– Но дело Фримен останется открытым, сэр!
– Жизнь полна загадок, Стёрджис; некоторым так и суждено остаться неразгаданными.
Майло не ответил.
– Удобная позиция, – одобрил я. – Если б только не одна моральная дилемма.
Шеф резко подался вперед. Сигара вспыхнула крошечными фейерверками.
– У кого это вы обнаружили дилемму, доктор?
– У Чарли.
– Вы не знаете Чарли. – Слова шефа прозвучали глухо, как будто выдавленные не слишком исправным гидравлическим прессом.
– Я разбираюсь в подростках, и если я правильно понял вас в прошлый раз, Чарли – парнишка смышленый. Убийство учителя – отличная пища для любопытства среди учеников. Вдумчивый молодой человек, если у него чистая совесть и хорошие связи в правоохранительных органах, вряд ли ограничится простым любопытством. Не удивлюсь, если на днях он впервые всерьез заинтересовался вашей работой.
Кончик сигары вдруг нырнул вниз.
– Если расследование убийства Фримен так и застрянет в шестеренках бюрократической машины, Чарли наверняка спросит вас почему. Он может даже сделать вид, что удовлетворен вашим ответом. Или не сделает, и вам придется сочинять правдоподобные объяснения. В любом случае он совсем не дурак, и баснями его любопытство удовлетворить не удастся. Причем любопытство это будет того сорта, которое запросто переживет даже учебу в Йеле.
– Йель, – шеф поморщился. – Как меня в свое время достали их дурацкие песенки! За столько лет не придумать ничего нового…
– Песни победителей не стареют, – заметил я. – А вот песен тех, кто сдался, никто не помнит.
Огонек сигары вдруг заплясал в воздухе. У шефа тряслись руки. Он сделал усилие, чтобы их успокоить. Ничего не вышло. Сигара полетела на землю, и он яростно топнул по ней ногой. Огоньки разлетелись во все стороны. Замигали. И погасли.
Шеф сидел в кресле, обхватив руками колени. Потом резко вскочил, как раскрывшийся выкидной нож, отвернулся и зашагал по бетону в сторону дома, уменьшаясь в размере по мере удаления. Зашел внутрь и беззвучно закрыл за собой дверь.
– Извини, приятель, – сказал я.
– За что?
– За то, что поссорил тебя с начальством.
– Подумаешь, херня какая, – отозвался Майло. – После того, как я чуть было не уволился, мои взгляды на субординацию несколько изменились. – Взгляд в сторону двери. – Впервые вижу, чтобы он ушел, ничего не сказав.

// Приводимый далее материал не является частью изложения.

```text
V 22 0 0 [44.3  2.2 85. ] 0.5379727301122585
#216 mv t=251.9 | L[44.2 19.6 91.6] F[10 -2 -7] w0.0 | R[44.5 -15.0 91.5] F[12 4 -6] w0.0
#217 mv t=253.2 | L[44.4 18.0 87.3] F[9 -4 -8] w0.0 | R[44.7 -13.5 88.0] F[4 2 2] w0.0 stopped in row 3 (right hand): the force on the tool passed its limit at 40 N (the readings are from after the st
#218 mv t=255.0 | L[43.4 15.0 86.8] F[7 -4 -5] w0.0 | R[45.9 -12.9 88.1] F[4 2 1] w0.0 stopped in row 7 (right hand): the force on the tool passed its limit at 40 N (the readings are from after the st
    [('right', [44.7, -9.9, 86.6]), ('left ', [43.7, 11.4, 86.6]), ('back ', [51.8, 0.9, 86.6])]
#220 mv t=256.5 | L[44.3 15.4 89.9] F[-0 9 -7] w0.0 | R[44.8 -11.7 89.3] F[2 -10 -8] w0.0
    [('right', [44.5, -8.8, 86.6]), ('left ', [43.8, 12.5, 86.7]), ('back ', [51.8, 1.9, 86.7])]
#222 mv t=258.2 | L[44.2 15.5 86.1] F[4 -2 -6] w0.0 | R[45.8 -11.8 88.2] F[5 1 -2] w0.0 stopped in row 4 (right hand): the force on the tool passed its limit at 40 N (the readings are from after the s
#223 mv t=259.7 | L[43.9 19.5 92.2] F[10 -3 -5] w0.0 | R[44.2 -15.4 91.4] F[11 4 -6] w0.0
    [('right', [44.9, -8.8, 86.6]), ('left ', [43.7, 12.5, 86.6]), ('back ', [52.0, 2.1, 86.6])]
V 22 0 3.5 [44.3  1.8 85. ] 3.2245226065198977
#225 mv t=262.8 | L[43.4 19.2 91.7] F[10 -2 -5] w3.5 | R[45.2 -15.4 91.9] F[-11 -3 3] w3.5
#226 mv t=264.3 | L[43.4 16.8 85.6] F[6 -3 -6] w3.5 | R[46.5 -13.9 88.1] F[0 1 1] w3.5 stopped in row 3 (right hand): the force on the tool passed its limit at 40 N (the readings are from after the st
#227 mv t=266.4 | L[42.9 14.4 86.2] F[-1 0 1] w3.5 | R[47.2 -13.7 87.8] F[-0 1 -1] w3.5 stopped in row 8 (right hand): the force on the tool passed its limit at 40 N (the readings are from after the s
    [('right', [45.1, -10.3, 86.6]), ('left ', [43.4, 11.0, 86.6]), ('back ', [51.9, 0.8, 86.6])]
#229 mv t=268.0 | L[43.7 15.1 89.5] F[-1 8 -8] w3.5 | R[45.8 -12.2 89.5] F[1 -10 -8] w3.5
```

– Просто не мог найти слов от ярости.
– Да какая разница? Ты попал ему в больное место, Алекс. Можешь быть уверен, там, за дверью, все его мысли сейчас – о наследнике. Ну, а поскольку я не привык упускать таких шансов, я хватаю карту обеими руками.
– Какую карту?
– Карт-бланш, мой дорогой ами. Пока он не вмешается, буду делать по делам Фиделлы и Фримен все, что мне заблагорассудится.
– Он ведь все сформулировал. Ловишь Мендосу, если к тому будут основания, а иначе дело Фримен ложится в долгий ящик.
– Это было еще до того, как ты применил свои психологические штучки, а он не нашелся что ответить. Молчание – знак согласия, амиго. Кот издох – мышам раздолье.
Глава 25
Все, что можно было извлечь из карт-бланш в два часа ночи, – это объявить «Корвет» Сэла Фиделлы в чрезвычайный розыск. Наша машина неслась на восток по 101-у шоссе. Майло рассуждал:
– Если я найду отпечатки, которых нет в базе, это даст мне повод разыскивать Мартина Мендосу уже всерьез. Включая беседы с каждым учеником и учителем из Академии, кто с ним когда-либо пересекался. Еще можно полететь в Сан-Антонио и до отвала наесться тамале и жареного мяса, а в перерывах кататься мимо дома его сестры.
– Пусть все услышат рев разъяренного сыщика!
– Иные тягловые животные тоже издают громкие звуки…
Через девять часов я снова услышал в трубке его голос:
– Прекрасное нынче утро. – Голос звучал на редкость беззаботно.
– Нашелся «Корвет»?
– Пока нет, зато нашелся потерянный друг.
В полдень мы встретились с Майло у входа в тюрьму Калвер-Сити на Дюкен-авеню. Надзирательница по имени Широнна Бостич провела нас к камере предварительного содержания и принялась нетерпеливо копаться в связке ключей.
– Когда его привезли? – спросил Майло.